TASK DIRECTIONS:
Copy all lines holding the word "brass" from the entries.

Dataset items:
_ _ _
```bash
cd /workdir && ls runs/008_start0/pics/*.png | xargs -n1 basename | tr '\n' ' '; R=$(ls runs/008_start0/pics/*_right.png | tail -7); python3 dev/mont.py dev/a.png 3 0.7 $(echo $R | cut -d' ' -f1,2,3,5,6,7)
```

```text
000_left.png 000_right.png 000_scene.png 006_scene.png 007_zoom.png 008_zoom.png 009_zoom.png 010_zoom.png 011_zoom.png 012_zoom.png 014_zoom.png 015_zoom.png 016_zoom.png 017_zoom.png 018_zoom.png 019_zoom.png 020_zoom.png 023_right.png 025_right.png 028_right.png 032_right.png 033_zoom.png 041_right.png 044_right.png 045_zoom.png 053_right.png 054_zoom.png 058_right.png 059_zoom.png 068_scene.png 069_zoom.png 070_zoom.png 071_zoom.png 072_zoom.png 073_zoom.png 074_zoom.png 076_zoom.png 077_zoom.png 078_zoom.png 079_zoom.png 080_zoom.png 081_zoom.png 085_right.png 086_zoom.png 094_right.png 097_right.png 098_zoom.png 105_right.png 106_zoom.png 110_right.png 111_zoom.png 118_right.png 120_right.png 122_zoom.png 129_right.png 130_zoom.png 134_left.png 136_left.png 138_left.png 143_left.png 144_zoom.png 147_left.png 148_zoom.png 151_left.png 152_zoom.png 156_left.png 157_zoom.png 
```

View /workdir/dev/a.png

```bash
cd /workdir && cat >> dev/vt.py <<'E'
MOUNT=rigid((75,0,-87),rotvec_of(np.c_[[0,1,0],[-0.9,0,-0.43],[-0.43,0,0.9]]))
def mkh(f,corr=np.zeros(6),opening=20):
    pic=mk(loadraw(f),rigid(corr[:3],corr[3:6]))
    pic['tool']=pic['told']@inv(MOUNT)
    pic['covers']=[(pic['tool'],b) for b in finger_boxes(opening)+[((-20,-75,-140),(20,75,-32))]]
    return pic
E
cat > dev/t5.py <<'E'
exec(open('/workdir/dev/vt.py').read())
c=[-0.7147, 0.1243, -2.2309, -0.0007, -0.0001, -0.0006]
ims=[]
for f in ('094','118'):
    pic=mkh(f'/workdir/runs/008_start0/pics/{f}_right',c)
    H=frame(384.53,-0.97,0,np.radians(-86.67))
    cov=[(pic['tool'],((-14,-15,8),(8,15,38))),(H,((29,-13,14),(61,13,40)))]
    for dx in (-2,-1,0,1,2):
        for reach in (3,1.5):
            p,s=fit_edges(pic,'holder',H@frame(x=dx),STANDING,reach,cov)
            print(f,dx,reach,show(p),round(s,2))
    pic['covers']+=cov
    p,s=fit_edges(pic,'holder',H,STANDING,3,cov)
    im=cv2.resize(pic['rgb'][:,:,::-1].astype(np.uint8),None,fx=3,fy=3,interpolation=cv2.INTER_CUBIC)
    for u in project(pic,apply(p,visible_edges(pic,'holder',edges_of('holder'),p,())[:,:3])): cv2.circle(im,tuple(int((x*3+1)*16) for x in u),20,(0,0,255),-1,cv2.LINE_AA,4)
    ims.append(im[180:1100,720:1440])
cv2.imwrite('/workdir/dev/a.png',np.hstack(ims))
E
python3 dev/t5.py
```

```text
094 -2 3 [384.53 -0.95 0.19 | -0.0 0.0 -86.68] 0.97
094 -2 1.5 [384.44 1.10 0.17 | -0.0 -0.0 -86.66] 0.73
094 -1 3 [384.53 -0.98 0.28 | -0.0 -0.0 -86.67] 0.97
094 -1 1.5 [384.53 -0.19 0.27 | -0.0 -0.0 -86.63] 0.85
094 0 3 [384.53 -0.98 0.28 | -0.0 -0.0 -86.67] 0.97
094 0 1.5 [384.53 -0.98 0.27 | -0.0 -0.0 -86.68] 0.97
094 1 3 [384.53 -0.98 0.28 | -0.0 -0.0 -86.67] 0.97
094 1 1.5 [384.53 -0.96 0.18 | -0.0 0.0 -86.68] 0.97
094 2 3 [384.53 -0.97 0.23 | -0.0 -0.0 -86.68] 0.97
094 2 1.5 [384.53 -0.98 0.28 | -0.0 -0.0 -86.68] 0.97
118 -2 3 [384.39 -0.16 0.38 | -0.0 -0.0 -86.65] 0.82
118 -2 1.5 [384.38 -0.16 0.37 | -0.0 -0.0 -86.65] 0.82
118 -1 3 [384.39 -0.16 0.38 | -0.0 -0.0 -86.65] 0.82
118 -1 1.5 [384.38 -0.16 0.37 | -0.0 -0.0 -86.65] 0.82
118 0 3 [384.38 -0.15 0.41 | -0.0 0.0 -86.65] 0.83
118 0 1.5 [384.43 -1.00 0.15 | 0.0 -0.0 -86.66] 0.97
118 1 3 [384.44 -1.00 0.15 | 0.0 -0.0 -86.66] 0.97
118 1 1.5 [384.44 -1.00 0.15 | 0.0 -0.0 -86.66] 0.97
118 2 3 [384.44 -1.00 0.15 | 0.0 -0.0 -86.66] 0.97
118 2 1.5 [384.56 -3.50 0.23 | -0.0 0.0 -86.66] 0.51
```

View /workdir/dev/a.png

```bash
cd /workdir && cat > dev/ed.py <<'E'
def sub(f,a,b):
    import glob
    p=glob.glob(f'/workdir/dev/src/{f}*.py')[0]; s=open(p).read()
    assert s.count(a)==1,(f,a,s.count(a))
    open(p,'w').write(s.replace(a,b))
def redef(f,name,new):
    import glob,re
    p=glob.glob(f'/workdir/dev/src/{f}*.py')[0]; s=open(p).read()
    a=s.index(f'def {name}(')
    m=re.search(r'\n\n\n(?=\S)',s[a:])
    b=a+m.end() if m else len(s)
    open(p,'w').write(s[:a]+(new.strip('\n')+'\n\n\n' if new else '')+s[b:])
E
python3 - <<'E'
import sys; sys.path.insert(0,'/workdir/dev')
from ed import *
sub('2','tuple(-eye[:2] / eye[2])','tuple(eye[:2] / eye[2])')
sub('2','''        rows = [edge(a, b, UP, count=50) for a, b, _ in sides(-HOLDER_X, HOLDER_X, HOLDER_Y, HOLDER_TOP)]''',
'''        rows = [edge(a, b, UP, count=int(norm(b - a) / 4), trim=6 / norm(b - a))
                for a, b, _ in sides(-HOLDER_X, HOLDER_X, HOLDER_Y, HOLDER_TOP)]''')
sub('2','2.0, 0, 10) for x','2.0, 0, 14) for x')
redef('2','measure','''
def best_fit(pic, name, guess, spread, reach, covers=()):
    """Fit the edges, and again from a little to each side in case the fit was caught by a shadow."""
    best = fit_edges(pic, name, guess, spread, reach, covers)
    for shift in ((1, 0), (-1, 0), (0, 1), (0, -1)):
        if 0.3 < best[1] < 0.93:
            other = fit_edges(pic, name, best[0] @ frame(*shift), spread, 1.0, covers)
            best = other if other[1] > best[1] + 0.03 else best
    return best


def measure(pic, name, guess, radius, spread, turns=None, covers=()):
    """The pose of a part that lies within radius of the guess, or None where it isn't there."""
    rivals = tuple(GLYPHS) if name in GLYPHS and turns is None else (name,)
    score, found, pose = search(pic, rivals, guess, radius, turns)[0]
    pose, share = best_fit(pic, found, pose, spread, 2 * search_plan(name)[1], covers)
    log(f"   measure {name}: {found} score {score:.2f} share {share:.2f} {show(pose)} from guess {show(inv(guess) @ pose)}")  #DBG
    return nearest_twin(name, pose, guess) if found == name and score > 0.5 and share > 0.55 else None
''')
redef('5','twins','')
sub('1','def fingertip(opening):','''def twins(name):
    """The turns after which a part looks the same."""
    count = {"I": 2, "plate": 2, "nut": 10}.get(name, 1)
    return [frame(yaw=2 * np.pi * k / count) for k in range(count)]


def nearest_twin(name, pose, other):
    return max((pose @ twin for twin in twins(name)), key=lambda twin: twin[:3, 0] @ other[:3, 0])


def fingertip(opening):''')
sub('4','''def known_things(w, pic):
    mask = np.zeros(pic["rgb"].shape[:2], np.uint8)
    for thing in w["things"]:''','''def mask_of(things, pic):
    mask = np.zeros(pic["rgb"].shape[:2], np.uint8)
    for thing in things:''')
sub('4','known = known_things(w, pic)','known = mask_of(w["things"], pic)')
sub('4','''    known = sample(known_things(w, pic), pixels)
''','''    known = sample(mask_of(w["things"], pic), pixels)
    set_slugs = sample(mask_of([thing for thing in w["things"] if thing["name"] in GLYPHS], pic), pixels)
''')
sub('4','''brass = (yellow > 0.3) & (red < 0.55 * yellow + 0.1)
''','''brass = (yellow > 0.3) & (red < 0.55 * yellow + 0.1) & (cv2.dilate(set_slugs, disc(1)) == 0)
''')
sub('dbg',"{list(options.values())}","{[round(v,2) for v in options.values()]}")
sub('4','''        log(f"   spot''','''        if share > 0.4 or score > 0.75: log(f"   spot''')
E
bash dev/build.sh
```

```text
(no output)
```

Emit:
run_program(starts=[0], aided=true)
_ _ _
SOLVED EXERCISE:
sub('4','''brass = (yellow > 0.3) & (red < 0.55 * yellow + 0.1)
''','''brass = (yellow > 0.3) & (red < 0.55 * yellow + 0.1) & (cv2.dilate(set_slugs, disc(1)) == 0)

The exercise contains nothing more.